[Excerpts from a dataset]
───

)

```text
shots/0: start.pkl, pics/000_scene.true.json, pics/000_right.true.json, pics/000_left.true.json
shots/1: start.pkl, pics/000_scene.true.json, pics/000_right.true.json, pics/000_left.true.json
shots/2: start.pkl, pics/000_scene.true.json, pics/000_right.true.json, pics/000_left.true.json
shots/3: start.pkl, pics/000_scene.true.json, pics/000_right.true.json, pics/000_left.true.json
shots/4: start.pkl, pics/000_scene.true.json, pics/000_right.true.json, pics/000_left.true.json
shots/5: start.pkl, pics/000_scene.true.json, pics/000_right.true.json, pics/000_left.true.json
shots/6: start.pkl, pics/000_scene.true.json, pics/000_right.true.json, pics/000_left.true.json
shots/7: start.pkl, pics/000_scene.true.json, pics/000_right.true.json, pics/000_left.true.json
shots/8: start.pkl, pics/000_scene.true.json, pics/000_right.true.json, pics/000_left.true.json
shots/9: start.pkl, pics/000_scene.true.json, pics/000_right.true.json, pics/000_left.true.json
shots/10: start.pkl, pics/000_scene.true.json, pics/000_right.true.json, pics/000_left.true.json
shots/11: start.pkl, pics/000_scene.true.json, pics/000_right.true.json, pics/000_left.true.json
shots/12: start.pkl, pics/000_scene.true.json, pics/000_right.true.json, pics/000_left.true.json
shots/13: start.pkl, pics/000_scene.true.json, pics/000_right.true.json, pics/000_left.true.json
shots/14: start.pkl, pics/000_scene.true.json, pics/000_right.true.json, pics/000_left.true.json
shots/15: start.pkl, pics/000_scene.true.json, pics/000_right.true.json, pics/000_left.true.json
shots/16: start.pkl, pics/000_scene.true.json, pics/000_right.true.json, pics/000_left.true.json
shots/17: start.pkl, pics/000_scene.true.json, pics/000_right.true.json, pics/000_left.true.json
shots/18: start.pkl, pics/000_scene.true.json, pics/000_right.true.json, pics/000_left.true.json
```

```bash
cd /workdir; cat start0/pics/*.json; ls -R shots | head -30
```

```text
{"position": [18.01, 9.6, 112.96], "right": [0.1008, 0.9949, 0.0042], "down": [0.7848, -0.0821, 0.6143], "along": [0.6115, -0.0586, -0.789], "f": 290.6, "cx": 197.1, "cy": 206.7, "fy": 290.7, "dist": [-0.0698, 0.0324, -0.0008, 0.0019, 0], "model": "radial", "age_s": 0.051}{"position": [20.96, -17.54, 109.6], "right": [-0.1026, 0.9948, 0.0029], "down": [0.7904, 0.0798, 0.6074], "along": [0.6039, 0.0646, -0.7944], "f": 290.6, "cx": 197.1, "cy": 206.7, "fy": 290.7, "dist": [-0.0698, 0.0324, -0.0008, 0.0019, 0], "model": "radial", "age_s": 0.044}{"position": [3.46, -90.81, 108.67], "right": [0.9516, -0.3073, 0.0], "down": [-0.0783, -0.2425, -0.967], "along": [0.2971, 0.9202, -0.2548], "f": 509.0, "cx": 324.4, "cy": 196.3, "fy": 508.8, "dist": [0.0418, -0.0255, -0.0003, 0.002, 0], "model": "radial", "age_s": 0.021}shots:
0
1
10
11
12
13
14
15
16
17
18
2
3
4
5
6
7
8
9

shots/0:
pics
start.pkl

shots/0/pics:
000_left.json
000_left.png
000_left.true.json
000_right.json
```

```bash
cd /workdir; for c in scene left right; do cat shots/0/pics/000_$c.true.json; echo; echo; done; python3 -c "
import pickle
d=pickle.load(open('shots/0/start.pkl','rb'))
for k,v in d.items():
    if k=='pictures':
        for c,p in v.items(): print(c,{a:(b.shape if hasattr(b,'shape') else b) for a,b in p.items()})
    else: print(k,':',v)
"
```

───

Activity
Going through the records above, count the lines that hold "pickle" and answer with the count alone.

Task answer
2